I'd hate to continue the disagreement of the article here. I inducted from reading the article that you can only compare and contrast superficial aspects of any given argument, and so I fear that any caution I could give would be useless unless I somehow worded in a miraculously simply way. I don't believe in miracles, but I do believe in critical honesty, so maybe I can be of some help to you.
My first complaint about the article is that it has two immediate and non-intellectual qualities right from the start: it has an ambiguous and misleading title, and the very first noun you use and proliferate on is 'war'. If you are going to communicate your opinion, why be so sensational about it to label it a war? It is over-used metaphorical hype, you know this. And why have such an ambiguous title? That is the first rule in 'bad journalism'. I get the impression from this opening that I will have to read thoroughly to disentangle your opinion from the facts you present, as well as be very skeptical of how much bias went into your selection of the facts and items in comparison.
"Celebrating the death of somebody you disagreed with pretty much makes you a dick."
While I agree with this statement, I only agree with it if the definiton of 'disagree' is sensible. If I do not agree with their opinions, their death I will probably take on a scale of my intimacy with them. If I do not agree with their actions -- which means if I believe they have committed horrible actions in their life -- I will probably take comfort that there is one less person I despise in the world. My Aunt Kathy is an overly-excited Evangelical Christian who lives a simply life, and while she tries to convert people, her actions are generally not so bad. Now:
that thing I said I said earlier about not celebrating the death of somebody you disagree with... that still counts for a bitter, uncompromising old fart like Falwell, right? We're civilized people. We can celebrate him changing his mind, or even celebrate him being made to look like a fool in public.
But you start cheering his death, you've walked away from the one single baseline every remotely moral person has ever agreed on: the value of human life.

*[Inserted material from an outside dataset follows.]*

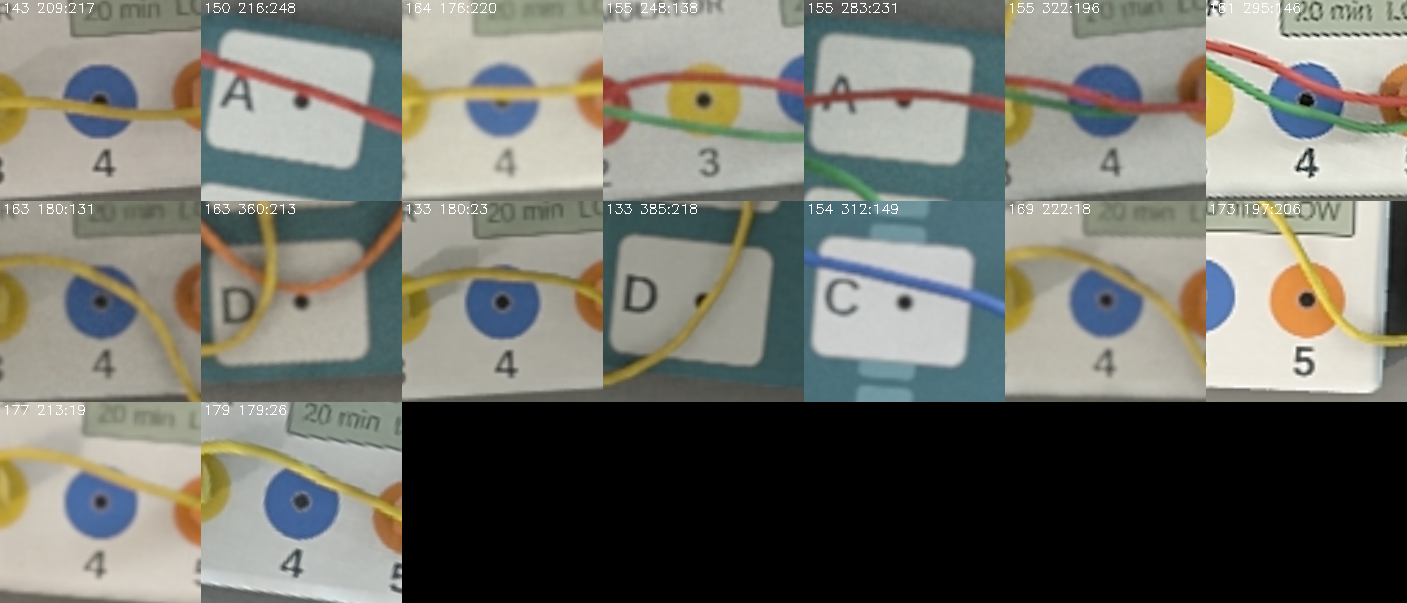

You see, you are conflating the two. We do not cherish his death like we would "cherish my Aunt Kathy's death". We cherish his death like we would "cherish Uri Geller's death". Falwell had differing beliefs than us, but it is actions that we despise. He was a catalyst for making the United States a theocracy. This fact is not negotiable: all evidence about his actions suggest his attention to make our nation a Christian Nation.
As I said, you seem to look only superficially at people reacting to his death, and you entirely miss the point of "why people react."
1. You Can Do Terrible Things in the Name of Either One.
Outspoken atheists are motivated to relinquish dogmatism by education people away from their beliefs. We do not want to change capitalism or our country. Stalin enforced dogmatism. Mao enforced dogmatism. We do not want to 'win' by forcing people to dogmatically become atheist. Our weapon is ARGUMENT. Please understand this. We believe that atheism and agnosticism is more rational than religion, and we are not simply 'having faith' on this. We believe dogmatic religion has caused a lot of suffering, and we are not simply 'having faith' on this. We are very willing to debate people.
I think you are again peering too superficially into the motivation of atheism. To help you think more clearly on our motivation, do not see the atheist movement
as simply as you have been seeing it. If there is an active atheist 'manifesto', it is this:
To replace dogmatism with reason and skepticism. To open religion up to the same sort of critical thinking as everything else. To replace fundamental religious morals with deeper ethical arguments and discussions.
I'd go on, but I'm kind of tired of reading the article. I'm honestly sorry about that. I've got a short attention span when I've been drinking.